Au IXe siècle, la comté de Bourgogne était encore remplie de fées, fada, femmes des faids, druides de la seconde classe, de déesses maires, de dames blanches ou vertes, etc. Il ne faut point se jouer de ces dames, de quelque couleur qu'elles soient. L'histoire suivante ne le prouve que trop.
Près du village de Goux, situé à une lieue de Dole, est une fontaine qui dut être célèbre sous les druides, et que plus tard les romains consacrèrent à Diane. On voit encore, à quelques pas de cette fontaine, une colonne de granit égyptien et des fragments de mosaïque.

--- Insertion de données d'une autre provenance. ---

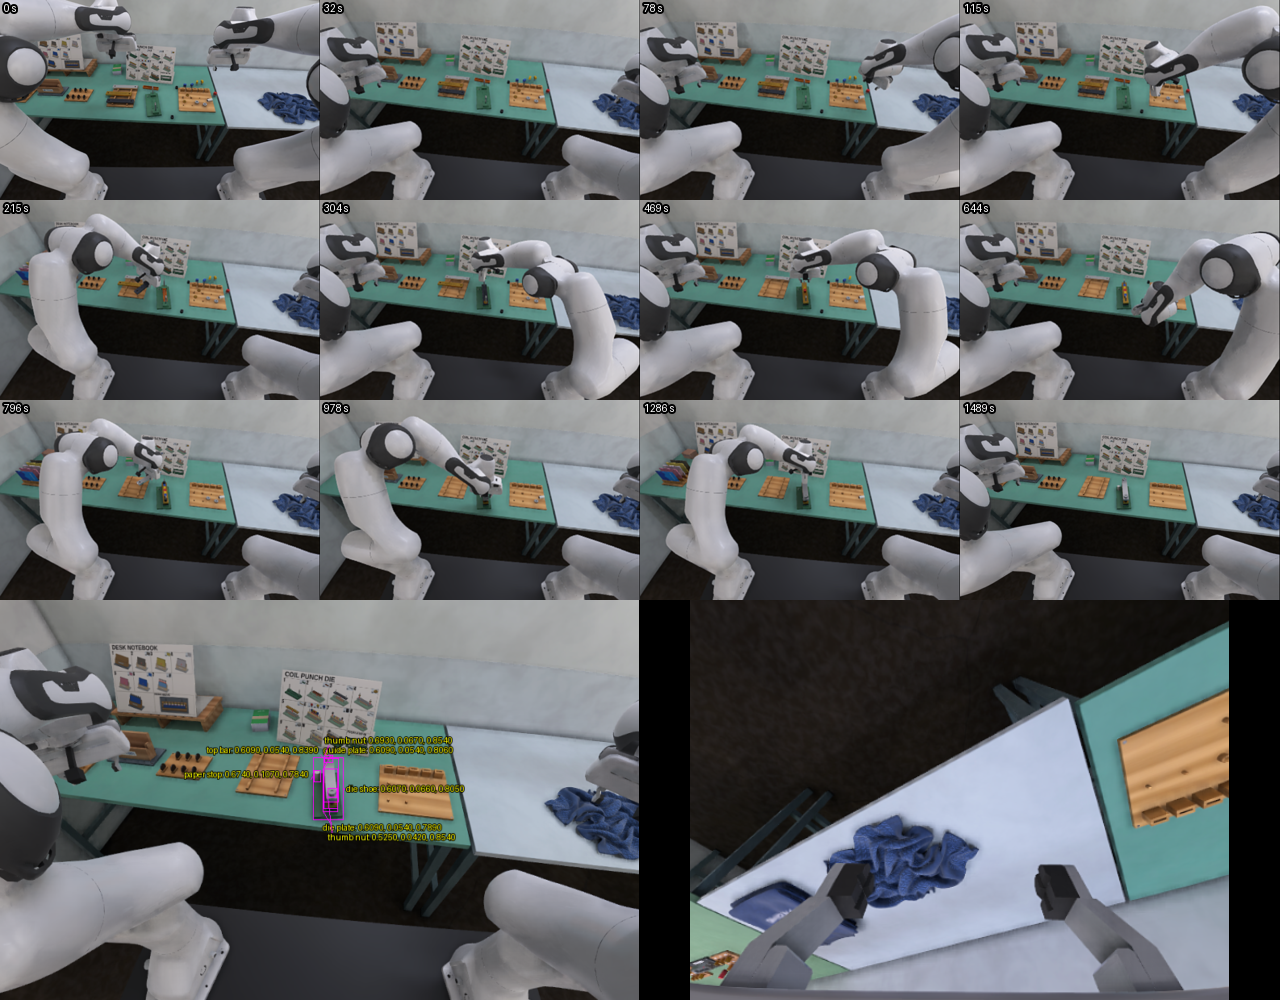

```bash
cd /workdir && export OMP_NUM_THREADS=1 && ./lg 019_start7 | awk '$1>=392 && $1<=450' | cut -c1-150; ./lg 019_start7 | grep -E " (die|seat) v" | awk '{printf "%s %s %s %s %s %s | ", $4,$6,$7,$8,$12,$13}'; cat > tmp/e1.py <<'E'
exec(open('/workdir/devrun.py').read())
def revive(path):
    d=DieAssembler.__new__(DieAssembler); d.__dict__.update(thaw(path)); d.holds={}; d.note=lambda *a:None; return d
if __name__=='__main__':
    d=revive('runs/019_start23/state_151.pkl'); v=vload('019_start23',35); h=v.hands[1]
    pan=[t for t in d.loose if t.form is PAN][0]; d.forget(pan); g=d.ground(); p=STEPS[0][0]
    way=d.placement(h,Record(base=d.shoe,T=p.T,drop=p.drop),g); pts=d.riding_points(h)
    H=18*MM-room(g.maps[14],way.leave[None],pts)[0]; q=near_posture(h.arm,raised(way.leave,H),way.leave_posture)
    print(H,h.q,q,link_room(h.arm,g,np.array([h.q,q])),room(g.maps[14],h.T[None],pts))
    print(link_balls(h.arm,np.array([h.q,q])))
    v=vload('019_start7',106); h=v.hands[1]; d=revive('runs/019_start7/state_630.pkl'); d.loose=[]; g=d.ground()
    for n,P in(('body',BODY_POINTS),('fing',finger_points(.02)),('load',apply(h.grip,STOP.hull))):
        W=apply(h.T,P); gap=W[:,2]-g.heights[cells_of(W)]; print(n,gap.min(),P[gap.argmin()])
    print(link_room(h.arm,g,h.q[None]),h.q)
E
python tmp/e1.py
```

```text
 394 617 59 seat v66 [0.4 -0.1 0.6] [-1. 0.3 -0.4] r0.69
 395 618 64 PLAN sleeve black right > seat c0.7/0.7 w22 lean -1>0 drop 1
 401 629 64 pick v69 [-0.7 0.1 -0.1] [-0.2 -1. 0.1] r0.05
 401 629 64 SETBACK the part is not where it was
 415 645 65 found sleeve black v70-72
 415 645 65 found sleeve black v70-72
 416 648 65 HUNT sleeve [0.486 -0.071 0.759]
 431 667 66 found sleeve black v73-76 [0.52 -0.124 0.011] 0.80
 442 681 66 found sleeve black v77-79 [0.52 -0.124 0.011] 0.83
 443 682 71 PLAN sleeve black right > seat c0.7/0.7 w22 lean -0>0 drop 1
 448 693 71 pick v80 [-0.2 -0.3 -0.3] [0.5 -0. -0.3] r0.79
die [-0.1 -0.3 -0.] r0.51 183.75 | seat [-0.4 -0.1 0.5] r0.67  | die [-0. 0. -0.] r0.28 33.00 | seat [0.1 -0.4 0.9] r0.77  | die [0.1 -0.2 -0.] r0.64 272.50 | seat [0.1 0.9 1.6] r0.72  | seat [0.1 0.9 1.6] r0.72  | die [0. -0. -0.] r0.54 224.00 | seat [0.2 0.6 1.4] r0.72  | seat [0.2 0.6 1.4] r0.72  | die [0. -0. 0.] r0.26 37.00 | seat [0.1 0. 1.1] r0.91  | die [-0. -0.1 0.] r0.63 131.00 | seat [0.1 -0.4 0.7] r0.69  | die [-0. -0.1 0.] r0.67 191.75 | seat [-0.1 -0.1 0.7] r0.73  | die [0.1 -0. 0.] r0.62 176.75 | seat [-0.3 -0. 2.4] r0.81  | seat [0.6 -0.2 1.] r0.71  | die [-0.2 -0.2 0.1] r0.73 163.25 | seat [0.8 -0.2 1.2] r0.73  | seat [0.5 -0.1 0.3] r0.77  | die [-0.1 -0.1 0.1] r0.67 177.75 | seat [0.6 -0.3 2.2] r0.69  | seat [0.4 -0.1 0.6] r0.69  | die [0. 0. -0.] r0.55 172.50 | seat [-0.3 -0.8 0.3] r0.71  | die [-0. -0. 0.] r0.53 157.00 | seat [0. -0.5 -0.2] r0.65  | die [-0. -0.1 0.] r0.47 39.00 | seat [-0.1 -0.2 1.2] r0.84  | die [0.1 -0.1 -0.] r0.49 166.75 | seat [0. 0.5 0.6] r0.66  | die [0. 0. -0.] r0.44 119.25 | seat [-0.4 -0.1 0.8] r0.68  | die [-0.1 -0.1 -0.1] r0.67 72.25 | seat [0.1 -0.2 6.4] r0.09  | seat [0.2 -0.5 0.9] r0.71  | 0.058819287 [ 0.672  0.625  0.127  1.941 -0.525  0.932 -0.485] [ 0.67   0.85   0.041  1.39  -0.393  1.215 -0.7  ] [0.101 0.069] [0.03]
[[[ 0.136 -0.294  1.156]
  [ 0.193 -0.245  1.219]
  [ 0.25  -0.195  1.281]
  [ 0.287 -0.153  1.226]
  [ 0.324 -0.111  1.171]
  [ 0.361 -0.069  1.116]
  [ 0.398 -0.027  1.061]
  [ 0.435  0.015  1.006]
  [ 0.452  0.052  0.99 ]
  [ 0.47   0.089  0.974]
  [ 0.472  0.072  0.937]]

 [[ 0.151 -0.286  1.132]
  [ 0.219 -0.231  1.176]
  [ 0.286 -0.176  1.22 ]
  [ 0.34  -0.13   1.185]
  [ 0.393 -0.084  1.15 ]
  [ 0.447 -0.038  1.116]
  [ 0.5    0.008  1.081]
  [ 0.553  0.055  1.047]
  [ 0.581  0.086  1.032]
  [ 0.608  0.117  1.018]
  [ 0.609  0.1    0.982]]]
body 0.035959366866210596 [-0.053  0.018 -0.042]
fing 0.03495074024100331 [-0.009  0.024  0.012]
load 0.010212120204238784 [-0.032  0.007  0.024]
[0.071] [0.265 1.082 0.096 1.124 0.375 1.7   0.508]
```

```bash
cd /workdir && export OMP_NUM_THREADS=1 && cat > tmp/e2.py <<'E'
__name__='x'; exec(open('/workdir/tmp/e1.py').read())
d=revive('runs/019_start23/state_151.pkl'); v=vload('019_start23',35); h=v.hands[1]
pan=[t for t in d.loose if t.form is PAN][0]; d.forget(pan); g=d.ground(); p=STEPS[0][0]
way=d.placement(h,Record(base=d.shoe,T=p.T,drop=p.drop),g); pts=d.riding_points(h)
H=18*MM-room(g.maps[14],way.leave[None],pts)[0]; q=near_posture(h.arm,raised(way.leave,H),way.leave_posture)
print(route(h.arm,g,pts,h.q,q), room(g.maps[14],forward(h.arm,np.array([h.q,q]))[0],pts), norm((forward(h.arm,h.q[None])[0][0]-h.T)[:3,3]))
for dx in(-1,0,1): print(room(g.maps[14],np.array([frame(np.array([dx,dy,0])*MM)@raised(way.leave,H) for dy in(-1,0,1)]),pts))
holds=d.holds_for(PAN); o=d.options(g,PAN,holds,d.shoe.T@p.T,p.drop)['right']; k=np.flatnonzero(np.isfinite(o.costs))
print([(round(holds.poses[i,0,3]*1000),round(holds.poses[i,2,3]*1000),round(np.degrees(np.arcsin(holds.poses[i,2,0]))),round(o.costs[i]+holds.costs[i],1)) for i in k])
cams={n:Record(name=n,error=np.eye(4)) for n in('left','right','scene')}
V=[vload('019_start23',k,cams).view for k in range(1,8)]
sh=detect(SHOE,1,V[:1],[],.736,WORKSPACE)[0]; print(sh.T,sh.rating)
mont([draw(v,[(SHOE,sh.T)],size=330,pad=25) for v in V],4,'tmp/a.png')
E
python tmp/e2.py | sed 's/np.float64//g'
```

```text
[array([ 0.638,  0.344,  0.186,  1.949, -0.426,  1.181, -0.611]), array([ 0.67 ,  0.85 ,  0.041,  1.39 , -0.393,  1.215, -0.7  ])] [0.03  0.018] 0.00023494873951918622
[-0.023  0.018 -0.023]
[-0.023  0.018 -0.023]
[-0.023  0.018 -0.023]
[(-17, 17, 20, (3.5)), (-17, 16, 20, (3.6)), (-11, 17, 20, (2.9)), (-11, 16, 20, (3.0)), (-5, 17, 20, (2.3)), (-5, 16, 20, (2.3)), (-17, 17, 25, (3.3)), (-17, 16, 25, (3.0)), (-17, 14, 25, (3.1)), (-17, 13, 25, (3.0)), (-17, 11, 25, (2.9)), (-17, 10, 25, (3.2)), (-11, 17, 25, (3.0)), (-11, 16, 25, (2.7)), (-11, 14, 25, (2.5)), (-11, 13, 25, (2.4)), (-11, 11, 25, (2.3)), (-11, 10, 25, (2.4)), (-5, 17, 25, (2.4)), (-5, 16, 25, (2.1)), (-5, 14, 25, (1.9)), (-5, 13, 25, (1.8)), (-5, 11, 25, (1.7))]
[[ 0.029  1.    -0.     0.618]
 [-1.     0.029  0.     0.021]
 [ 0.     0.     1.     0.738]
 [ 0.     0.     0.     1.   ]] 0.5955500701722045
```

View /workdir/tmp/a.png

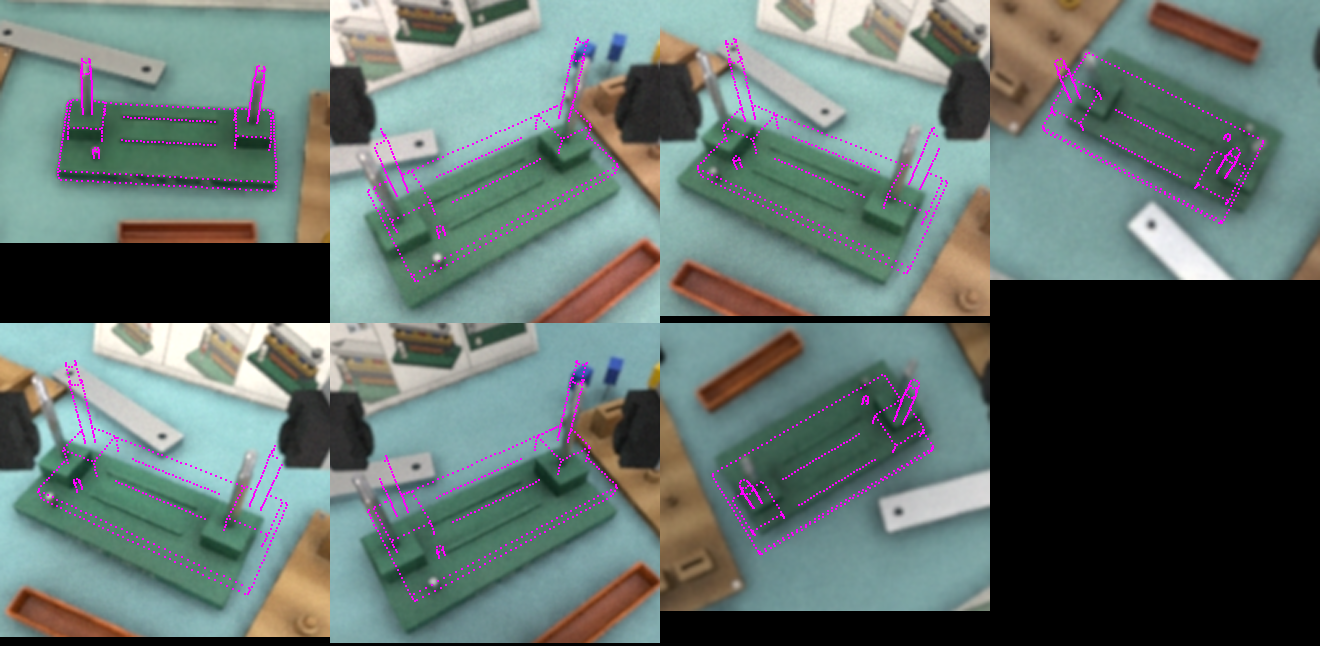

Mathieu de Goux, qui vivait dans le IXe siècle, se moquait des apparitions, des fées, des lutins, et surtout d'une méchante vouivre habituée à venir boire toutes les nuits à la fontaine du château. Son chapelain avait prédit que le diable finirait par jouer quelque mauvais tour à cet incrédule. Cette prédiction ne tarda point à s'accomplir. Un soir que le sire de Goux traversait la forêt de Chaux, il aperçut tout-à-coup un palais magnifique éclairé par plus de mille cierges. Ce château retentissait de cris de joie et de sons harmonieux. Le palefroi du chevalier prit le galop et ne s'arrêta qu'au pied d'un perron de marbre. Des jeunes filles reçurent Mathieu avec une grâce charmante et le conduisirent vers une dame qui effaçait en beauté toutes les nymphes de sa cour. Cette reine ou cette fée parut ravie de le voir et lui fit le plus doux accueil. Le preux en outre était ébloui du faste de ce pompeux séjour. Il n'apercevait que dorures, meubles rares, précieux tapis. Le sire de Goux et la dame soupèrent tête-à-tête, mangèrent à la même assiette et burent au même verre. La fée montrait beaucoup d'esprit et ne cessait d'agacer son jeune convive. Elle lui servait les meilleurs morceaux et lui versait les vins les plus exquis. Mais plus il mangeait et buvait, plus il avait faim et soif. On eut dit que ces mets et ces vins délicieux n'étaient que du vent. Mathieu, à la fin, eut honte de montrer un tel appétit. Il quitta la table, et, pour comble de félicité, la belle inconnue ne se montra point trop sévère. On leur apprêta un lit somptueux. Mais au point du jour, la faim, le froid et une odeur infecte réveillèrent le chevalier. Quelle fut sa surprise de se trouver sur un fumier nez à nez avec une vieille sorcière déterrée, que l'on avait pendue depuis plus de six semaines pour avoir fait maigrir un père bernardin, qui mourut de frayeur parce qu'il ne pesait plus que 270 livres.